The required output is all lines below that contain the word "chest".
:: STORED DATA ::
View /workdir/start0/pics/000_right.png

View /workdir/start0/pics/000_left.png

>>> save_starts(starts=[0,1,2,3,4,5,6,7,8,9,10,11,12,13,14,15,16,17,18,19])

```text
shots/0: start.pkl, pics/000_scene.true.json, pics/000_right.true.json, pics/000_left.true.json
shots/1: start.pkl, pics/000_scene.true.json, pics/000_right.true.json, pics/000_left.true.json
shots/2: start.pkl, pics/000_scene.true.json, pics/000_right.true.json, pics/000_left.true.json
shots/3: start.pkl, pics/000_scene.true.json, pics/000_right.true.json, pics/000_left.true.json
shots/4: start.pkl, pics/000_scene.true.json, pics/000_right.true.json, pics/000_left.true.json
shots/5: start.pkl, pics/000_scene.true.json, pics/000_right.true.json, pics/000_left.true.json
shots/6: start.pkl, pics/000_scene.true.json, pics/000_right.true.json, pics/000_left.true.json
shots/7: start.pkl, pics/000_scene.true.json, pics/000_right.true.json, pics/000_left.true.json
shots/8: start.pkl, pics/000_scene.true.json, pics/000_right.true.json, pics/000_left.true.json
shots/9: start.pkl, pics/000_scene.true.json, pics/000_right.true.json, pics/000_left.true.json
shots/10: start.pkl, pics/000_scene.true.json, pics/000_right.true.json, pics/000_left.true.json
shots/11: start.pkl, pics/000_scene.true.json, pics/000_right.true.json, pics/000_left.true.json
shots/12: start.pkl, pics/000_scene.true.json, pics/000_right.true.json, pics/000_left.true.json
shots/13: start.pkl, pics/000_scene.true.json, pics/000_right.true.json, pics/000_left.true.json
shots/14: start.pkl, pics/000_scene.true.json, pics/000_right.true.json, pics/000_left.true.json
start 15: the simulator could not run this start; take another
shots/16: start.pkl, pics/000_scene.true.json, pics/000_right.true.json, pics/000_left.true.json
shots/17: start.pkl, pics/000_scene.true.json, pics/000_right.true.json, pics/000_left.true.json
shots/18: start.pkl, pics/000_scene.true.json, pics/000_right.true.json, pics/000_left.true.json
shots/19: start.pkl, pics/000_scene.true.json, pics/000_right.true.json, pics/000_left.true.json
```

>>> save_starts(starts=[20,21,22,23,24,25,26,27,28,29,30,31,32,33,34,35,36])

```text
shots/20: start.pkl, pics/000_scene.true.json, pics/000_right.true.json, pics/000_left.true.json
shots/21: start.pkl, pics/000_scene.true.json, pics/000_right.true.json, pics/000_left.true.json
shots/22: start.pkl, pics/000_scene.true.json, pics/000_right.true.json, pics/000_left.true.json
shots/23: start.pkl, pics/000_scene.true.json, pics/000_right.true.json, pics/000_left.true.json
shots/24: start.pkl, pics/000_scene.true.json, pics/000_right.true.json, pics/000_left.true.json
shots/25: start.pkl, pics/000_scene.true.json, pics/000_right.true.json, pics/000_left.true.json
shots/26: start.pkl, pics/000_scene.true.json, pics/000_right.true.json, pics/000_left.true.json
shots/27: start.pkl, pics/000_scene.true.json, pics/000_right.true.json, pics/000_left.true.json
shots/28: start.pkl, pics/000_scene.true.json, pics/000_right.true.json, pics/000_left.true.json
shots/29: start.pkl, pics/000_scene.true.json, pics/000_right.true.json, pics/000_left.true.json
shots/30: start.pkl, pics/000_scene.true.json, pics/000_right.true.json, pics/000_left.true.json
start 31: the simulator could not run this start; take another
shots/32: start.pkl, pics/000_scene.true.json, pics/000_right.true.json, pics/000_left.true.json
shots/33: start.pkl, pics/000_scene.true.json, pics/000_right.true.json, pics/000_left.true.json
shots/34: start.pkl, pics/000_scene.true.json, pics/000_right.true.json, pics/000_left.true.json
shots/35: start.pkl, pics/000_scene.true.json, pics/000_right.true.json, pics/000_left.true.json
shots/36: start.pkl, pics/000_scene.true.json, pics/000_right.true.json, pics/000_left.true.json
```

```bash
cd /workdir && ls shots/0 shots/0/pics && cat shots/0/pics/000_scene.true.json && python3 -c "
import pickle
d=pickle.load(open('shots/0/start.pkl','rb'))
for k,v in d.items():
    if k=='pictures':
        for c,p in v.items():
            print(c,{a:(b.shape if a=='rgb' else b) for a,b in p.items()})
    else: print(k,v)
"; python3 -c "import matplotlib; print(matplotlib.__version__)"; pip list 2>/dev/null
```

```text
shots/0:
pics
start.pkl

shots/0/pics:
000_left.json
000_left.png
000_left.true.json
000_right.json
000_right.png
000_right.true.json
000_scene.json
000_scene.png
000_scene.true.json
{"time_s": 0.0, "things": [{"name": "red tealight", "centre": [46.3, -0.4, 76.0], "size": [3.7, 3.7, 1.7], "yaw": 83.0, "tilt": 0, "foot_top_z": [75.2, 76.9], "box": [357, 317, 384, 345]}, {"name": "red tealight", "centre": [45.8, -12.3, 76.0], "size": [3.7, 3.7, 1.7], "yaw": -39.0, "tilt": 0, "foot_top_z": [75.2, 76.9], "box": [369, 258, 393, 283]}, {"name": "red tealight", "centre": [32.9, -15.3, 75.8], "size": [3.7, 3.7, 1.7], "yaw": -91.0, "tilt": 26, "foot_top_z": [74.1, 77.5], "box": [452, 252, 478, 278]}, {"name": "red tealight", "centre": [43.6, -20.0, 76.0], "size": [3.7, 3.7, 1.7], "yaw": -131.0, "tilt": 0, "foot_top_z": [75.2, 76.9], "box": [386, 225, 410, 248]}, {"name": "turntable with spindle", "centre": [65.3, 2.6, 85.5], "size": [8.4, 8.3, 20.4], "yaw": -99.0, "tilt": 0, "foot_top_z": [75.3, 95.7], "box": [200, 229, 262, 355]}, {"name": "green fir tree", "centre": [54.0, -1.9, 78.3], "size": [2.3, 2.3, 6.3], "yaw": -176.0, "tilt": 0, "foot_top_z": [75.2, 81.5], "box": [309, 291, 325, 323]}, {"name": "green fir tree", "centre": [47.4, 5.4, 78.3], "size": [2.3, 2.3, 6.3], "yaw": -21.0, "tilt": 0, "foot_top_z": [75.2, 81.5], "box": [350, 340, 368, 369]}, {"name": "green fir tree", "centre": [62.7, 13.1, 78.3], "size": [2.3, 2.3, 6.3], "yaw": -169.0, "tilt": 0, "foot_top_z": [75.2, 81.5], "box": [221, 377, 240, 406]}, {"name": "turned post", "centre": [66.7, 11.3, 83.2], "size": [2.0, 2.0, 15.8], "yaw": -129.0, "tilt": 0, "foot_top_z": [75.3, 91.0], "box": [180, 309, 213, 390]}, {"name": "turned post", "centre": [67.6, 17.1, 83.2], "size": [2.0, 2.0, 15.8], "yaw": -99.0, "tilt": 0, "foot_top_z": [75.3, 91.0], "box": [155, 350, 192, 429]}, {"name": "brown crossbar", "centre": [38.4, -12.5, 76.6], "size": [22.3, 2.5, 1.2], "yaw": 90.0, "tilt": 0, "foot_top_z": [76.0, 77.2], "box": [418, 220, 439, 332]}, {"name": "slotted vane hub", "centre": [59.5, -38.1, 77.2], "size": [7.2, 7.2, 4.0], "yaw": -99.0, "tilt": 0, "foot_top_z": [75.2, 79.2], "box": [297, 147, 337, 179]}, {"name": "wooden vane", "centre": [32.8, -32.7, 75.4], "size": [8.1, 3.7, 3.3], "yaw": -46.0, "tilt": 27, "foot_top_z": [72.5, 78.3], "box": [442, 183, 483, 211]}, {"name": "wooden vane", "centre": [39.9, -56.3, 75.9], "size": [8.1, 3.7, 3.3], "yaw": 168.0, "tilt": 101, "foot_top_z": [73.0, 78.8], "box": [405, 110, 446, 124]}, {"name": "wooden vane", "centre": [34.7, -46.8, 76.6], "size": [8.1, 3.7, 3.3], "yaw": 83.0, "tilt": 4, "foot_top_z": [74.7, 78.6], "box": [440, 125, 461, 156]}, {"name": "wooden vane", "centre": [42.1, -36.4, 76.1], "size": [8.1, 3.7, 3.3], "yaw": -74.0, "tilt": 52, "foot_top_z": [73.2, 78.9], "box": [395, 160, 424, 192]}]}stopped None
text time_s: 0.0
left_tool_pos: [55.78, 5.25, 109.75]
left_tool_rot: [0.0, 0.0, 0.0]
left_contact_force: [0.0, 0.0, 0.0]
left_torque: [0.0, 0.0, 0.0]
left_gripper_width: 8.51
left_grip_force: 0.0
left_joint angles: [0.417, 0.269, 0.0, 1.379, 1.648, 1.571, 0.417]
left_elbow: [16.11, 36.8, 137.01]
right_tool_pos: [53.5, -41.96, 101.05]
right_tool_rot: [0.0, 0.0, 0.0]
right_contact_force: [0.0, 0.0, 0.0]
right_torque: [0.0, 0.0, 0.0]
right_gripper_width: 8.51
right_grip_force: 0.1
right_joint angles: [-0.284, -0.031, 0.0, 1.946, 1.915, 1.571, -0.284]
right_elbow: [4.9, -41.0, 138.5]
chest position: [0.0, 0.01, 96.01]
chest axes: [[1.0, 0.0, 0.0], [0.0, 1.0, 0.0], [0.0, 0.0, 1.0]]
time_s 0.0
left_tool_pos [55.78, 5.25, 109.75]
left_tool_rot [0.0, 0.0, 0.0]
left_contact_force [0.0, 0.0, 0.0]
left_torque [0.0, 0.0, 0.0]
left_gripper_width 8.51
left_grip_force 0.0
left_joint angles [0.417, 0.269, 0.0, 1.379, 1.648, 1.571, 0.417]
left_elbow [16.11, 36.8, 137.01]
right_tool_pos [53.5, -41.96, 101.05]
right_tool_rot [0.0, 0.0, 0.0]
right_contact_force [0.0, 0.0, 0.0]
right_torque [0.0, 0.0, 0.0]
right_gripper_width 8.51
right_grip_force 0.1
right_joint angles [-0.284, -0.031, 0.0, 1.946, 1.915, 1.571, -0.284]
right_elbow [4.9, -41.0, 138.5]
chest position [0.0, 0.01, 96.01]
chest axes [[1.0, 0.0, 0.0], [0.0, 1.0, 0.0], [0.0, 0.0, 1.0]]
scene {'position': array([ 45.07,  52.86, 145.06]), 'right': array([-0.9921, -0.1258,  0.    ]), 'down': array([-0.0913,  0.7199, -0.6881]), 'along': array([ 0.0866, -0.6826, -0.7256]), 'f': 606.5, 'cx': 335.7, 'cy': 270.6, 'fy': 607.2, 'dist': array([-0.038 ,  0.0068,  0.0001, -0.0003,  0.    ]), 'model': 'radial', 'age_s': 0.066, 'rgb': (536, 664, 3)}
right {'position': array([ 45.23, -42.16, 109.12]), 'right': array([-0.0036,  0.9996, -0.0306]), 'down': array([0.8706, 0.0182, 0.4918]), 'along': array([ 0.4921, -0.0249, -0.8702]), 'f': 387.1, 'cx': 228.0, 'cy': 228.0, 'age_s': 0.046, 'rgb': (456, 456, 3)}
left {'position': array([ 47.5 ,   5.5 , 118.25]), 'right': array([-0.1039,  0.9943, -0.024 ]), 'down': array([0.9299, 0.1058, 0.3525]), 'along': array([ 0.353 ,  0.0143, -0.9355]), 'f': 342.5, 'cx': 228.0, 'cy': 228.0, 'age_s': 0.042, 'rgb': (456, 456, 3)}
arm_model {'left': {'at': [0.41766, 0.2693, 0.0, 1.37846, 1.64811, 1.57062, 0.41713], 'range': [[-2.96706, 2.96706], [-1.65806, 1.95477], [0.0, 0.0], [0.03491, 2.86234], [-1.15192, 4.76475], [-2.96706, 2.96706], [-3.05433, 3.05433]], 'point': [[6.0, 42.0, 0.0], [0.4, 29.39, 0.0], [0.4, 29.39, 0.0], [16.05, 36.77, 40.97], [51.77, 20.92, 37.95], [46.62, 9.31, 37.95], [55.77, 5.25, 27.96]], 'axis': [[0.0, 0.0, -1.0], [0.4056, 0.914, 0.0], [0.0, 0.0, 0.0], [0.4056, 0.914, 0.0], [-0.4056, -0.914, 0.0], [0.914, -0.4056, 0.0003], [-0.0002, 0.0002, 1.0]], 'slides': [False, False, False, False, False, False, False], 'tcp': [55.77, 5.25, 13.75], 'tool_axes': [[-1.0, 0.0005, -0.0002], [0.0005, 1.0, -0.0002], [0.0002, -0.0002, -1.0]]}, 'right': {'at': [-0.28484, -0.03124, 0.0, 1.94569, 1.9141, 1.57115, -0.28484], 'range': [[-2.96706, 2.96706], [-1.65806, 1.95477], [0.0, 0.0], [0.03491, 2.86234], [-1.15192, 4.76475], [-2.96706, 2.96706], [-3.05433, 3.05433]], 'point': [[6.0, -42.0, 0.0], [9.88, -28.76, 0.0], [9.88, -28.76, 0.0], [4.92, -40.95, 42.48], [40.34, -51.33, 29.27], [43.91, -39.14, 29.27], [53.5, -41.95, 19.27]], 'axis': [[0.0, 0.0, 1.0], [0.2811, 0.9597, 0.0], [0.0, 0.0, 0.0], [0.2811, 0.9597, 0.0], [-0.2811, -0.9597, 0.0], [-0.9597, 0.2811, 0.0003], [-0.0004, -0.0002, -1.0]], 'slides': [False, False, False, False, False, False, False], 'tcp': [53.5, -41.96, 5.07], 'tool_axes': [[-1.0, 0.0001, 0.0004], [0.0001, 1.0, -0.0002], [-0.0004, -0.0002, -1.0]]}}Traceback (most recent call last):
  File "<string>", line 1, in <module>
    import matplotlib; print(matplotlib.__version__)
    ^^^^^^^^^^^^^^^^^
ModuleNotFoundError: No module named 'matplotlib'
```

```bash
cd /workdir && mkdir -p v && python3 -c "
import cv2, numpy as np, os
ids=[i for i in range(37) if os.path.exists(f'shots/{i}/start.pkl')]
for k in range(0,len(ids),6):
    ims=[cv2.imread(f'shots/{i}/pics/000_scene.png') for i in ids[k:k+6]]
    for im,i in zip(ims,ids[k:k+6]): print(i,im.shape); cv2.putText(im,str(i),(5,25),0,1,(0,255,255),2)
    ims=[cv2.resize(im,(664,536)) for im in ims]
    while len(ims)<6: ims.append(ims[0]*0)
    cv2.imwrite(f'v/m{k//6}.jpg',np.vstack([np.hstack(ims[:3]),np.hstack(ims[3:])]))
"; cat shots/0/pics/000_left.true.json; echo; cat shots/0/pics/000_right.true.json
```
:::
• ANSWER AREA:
chest position: [0.0, 0.01, 96.01]
chest axes: [[1.0, 0.0, 0.0], [0.0, 1.0, 0.0], [0.0, 0.0, 1.0]]
chest position [0.0, 0.01, 96.01]
chest axes [[1.0, 0.0, 0.0], [0.0, 1.0, 0.0], [0.0, 0.0, 1.0]]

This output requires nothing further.